Ton texte est parfait Opium.
Je me rends compte que je n’avais pas commenté ce parfum qui, s’il n’a pas forcément des codes niches évidents (voire mêm des codes de la parfumerie alcoolique), est à mon nez vraiment très intéressant ! Pour ma part, si je lui reconnais sa construction florale (mais tellement figuratif comme tu dis qu’il en perdrait presque sa nature de "parfum floral"), j’avoue que ce qui me fascine le plus dans ce parfum, c’est le traitement de la fumée. En fait, on sent (et on imagine) tout le temps les parfums fumés comme des blocs très puissants ayant tendance à dominer le parfum (au point de définir ledit parfum, on parle de "parfum fumé"), mais je trouve qu’Imperial Tea parvient à traiter la fumée du thé de manière hyper intéressante puisque, pour la première fois, elle est traitée sur toute la longueur du parfum (ce qui lui donne ce côté assez linéaire) mais surtout dans une transparence totale ! A vrai dire, on dirait presque pas que la fumée est traitée, mais plutôt suggérée. Mais cette suggestion est d’une finesse incroyable, on croirait un voile de dentelle cousu très finement pour recouvrir le parfum directement, lui coller à la peau sans jamais être collant sur notre peau (ce qui est presque Lutensien : il joue beaucoup sur ces photos pour Shiseido sur des visages recouverts d’un voile très léger de dentelle).
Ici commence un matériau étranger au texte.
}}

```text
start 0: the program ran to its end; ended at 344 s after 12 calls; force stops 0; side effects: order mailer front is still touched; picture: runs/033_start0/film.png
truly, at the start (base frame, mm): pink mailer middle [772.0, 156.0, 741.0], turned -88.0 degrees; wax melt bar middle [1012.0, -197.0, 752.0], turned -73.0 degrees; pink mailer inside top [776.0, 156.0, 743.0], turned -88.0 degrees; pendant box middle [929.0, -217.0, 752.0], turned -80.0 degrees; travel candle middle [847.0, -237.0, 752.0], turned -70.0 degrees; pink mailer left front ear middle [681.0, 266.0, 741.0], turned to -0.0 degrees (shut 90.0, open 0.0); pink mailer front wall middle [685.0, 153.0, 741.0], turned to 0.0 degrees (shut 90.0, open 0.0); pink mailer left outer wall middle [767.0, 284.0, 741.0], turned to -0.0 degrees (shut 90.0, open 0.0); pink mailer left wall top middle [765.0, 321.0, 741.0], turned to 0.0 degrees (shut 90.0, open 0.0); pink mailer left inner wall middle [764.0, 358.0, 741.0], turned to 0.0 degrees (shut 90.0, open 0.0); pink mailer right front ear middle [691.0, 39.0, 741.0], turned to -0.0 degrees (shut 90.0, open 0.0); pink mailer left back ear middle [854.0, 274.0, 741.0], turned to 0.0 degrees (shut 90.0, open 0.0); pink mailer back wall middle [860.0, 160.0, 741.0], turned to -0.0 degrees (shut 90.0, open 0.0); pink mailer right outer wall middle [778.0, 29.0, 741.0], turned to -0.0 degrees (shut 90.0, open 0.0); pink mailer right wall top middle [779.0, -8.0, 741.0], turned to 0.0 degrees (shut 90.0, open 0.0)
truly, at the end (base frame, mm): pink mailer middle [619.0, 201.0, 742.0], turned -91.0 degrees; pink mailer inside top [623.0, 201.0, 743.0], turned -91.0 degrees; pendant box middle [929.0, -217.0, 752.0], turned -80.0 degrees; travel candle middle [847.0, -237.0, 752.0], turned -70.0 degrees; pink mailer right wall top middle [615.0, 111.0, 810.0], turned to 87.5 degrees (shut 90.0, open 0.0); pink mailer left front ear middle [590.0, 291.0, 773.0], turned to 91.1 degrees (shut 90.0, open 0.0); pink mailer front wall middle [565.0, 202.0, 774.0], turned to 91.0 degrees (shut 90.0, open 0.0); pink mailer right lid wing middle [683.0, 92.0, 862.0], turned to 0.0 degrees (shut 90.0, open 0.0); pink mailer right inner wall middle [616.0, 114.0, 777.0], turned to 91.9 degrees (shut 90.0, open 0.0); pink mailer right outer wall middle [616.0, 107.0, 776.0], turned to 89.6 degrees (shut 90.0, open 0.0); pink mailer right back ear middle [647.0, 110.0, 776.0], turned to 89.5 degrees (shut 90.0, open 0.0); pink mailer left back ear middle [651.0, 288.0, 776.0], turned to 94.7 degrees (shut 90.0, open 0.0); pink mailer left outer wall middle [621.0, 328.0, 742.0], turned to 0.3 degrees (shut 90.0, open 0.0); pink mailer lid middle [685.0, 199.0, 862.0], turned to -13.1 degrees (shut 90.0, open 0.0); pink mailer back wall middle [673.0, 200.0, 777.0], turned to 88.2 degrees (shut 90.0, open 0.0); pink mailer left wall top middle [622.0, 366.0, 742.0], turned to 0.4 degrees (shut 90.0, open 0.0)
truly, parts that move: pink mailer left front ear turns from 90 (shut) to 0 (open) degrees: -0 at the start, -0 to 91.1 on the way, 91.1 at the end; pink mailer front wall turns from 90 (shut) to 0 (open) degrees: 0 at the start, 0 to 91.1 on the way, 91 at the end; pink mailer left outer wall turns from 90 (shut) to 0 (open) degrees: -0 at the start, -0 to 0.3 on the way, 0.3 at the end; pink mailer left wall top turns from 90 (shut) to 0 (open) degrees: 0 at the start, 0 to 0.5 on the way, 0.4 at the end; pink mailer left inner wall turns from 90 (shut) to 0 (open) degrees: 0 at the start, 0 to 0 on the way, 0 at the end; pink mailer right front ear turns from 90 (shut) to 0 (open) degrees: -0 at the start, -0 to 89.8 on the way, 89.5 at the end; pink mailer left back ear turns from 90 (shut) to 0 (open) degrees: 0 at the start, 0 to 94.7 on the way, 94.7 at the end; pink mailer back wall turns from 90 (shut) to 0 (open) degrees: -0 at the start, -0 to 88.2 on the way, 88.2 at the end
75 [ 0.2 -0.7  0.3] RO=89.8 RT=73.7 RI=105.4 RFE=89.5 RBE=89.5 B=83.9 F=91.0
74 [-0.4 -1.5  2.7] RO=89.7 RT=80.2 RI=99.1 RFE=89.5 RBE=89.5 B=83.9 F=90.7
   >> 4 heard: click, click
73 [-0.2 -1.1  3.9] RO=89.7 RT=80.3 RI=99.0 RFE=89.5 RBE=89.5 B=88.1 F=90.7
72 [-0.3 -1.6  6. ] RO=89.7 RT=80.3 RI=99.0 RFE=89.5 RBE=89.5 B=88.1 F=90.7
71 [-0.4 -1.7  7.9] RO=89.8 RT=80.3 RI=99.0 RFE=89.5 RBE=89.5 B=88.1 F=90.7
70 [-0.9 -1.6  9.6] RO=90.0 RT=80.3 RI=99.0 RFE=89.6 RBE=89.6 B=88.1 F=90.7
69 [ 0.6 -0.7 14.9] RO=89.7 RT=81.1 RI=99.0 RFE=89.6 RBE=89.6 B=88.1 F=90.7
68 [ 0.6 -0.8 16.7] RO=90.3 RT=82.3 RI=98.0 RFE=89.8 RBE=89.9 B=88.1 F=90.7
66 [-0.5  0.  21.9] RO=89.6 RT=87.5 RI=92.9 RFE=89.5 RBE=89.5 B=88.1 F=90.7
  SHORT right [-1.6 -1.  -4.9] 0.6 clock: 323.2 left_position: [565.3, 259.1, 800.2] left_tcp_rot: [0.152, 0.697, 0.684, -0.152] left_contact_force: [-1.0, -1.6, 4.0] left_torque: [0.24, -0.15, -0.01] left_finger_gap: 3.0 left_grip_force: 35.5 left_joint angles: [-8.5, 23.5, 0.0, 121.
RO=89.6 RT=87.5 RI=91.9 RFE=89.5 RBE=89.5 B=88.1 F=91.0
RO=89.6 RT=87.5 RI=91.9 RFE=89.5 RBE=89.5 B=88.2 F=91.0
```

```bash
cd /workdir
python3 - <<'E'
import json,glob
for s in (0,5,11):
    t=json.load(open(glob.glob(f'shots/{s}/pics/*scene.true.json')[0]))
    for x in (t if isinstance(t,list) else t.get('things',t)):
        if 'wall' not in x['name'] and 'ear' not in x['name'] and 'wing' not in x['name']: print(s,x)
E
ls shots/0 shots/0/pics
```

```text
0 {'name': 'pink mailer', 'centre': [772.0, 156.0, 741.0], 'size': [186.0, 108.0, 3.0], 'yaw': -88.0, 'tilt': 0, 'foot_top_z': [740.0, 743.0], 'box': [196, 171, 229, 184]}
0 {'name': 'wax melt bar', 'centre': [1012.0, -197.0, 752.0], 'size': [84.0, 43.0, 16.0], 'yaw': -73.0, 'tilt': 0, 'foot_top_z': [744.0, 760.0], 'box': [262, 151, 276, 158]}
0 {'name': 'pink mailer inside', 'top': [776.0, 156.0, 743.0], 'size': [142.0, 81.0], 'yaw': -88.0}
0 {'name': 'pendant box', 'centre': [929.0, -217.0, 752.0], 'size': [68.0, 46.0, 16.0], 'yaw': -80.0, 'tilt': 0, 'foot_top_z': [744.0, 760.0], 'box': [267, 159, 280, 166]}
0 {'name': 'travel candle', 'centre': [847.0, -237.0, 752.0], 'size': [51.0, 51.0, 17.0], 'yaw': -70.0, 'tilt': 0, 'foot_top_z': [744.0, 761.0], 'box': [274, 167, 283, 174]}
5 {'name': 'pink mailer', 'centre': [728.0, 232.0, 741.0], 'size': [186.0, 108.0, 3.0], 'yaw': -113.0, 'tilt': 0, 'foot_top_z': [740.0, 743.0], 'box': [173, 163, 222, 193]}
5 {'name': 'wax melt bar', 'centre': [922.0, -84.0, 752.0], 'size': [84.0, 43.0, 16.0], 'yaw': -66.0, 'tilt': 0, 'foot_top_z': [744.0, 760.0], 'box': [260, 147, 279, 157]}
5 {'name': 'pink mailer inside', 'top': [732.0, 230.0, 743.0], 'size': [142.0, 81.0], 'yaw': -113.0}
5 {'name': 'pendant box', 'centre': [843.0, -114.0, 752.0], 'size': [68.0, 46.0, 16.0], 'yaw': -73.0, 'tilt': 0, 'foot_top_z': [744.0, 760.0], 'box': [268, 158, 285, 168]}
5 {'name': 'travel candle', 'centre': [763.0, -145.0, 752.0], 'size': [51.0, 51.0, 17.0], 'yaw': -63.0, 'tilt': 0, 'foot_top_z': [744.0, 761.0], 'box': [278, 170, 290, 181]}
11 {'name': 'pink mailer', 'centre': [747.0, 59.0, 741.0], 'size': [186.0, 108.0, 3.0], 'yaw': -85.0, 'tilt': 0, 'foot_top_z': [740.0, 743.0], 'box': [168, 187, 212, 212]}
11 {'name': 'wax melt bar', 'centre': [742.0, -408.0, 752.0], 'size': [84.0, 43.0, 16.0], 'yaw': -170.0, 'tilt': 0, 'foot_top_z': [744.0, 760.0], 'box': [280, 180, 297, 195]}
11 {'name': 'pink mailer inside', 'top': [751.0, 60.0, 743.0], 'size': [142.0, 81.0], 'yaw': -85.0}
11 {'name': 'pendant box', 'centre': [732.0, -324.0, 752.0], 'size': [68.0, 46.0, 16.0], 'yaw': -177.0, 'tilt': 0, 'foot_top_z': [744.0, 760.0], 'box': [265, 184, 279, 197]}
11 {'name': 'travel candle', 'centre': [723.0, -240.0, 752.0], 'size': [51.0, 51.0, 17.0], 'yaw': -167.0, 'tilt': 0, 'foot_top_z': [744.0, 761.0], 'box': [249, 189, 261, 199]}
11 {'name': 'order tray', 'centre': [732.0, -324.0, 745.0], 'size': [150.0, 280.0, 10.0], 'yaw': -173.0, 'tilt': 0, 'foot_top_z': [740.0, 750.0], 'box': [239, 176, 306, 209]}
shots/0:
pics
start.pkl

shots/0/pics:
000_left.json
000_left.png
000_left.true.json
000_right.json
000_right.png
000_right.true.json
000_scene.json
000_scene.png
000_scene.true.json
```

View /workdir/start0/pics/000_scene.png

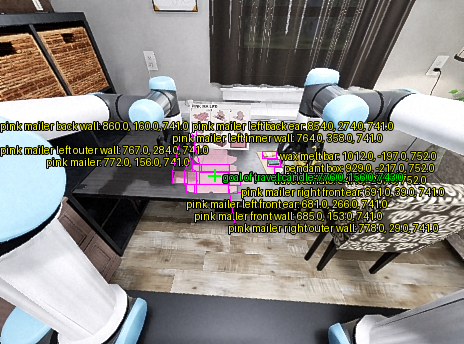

D’ailleurs, j’ai presque l’impression que c’est ce voile de fumé qui permet de donner sa complexité au parfum : il se lie à merveille à l’amertume de l’accord, réchauffe le traitement un peu clinique du simple thé au jasmin et lui donne cette projection aérienne que j’aime tant. Bien évidemment, ce côté contemplatif en fera bailler plus d’un, c’est évident ; J’entends déjà les gens dire qu’ils ne voudront pas se parfumer avec une telle odeur (alors que ça ne choque personne de sentir le yaourt périmé, le sucre bouilli ou le déo cheap), bref le débat sera là. J’avoue que je préfère m’extasier devant la précision et le goût des détails d’un parfum comme celui là. Et que Kilian continue sur cette voix, je l’ai détesté de bout en bout depuis 2010, mais qu’il continue à me surprendre comme il l’a fait cette année.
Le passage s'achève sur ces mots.